Iyá-Mi Osorongá é a síntese do poder feminino, claramente manifestado na possibilidade de gerar filhos e, numa noção mais ampla, de povoar o mundo. Quando os Iorubas dizem “nossas mães queridas” para se referirem às Iyá Mi, tentam, na verdade, apaziguar os poderes terríveis dessa entidade.

Donas de um axé tão poderoso como o de qualquer Orixá, as Iyá-Mi tiveram o seu culto difundido por sociedades secretas de mulheres e são as grandes homenageadas do famoso festival *Gèlèdè*, na Nigéria, realizado entre os meses de Março e Maio, que antecedem o início das chuvas do país, remetendo imediatamente para um culto relacionado à fertilidade.

As Iyá-Mi tornaram-se conhecidas como as senhoras dos pássaros e a sua fama de grandes feiticeiras associou-as à escuridão da noite; por isso também são chamadas Eleyé, e as corujas são os seus principais símbolos.

A sua relação mais evidente é com o poder genital feminino, que é o aspecto que mais aproxima a mulher da natureza, ou seja, dos acontecimentos que fogem à explicação e ao controle humano.
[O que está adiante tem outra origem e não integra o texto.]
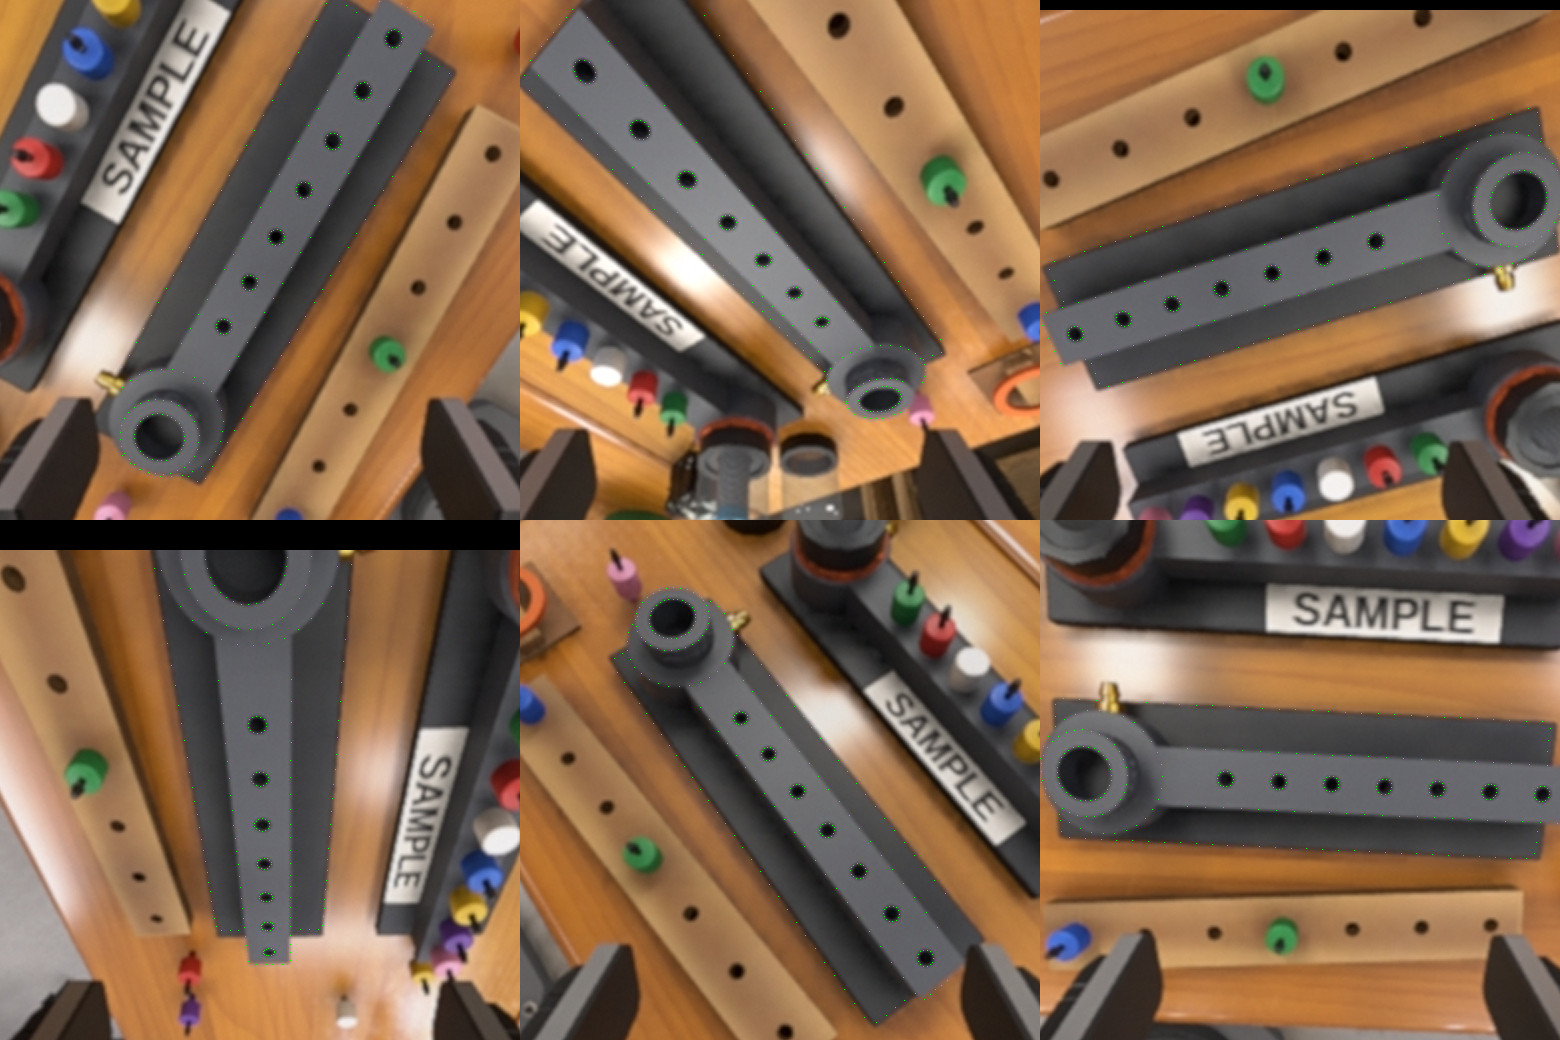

Toda a mulher é poderosa porque guarda um pouco da essência das Iyá-Mi; a capacidade de gerar filhos, expressa nos órgãos genitais femininos, assustou sempre os homens.

As mães são compreendidas como a origem da humanidade e o seu grande poder reside na decisão que tomar sobre a vida de seus filhos. É a mãe que decide se o filho deve ou não nascer e, quando ele nascer, ainda decide se ele deve viver.

Iyá-Mi é a sacralização da figura materna, por isso o seu culto é envolvido por tantos tabus. O seu grande poder deve-se ao fato de guardar o segredo da criação. Tudo o que é redondo remete ao ventre e, por consequência, às Iyá-Mi. O poder das grandes mães é expresso entre os orixás por Oxum, Iemanjá e Nanã Buruku, mas o poder de Iyá-Mi é manifestado em toda a mulher, que, não por acaso, em quase todas as culturas, é considerada tabu.

As denominações de Iyá-Mi expressam as suas características terríveis e mais perigosas e por essa razão os seus nomes nunca devem ser pronunciados; mas quando se disser um dos seus nomes, todos devem fazer reverencias especiais para aplacar a ira das Grandes Mães e, principalmente, para afugentar a morte.

As feiticeiras mais temidas entre os Iorubas e no Candomblé são as Àjé e, para se referir a elas sem correr nenhum risco, diga apenas Eleyé, Dona do Pássaro.

O aspecto mais aterrador das Iyá-Mi e o seu principal nome, com o qual se tornou conhecida nos terreiros, é Osorongá, uma bruxa terrível que se transforma no pássaro do mesmo nome e rompe a escuridão da noite com o seu grito assustador.

As Iyá-Mi são as senhoras da vida, mas o corolário fundamental da vida é a morte. Quando devidamente cultuadas, manifestam-se apenas no seu aspecto benfazejo, são o grande ventre que povoa o mundo. Não podem, porém, ser esquecidas; nesse caso lançam todo o tipo de maldição e tornam-se senhoras da morte.

O lado bom de Iyá-Mi é expressado em divindades de grande fundamento, como Apaoká, a dona da jaqueira, a verdadeira mãe de Oxóssi. As Iyá-Mi, juntamente com Exu e os ancestrais, são evocadas nos ritos de Ipadé, um complexo ritual que, entre outras coisas, ratifica a grande realidade do poder feminino na hierarquia do Candomblé, denotando que as grandes mães é que detém os segredos do culto, pois um dia, quando deixarem a vida, integrarão o corpo das Iyá-Mi, que são, na verdade, as mulheres ancestrais.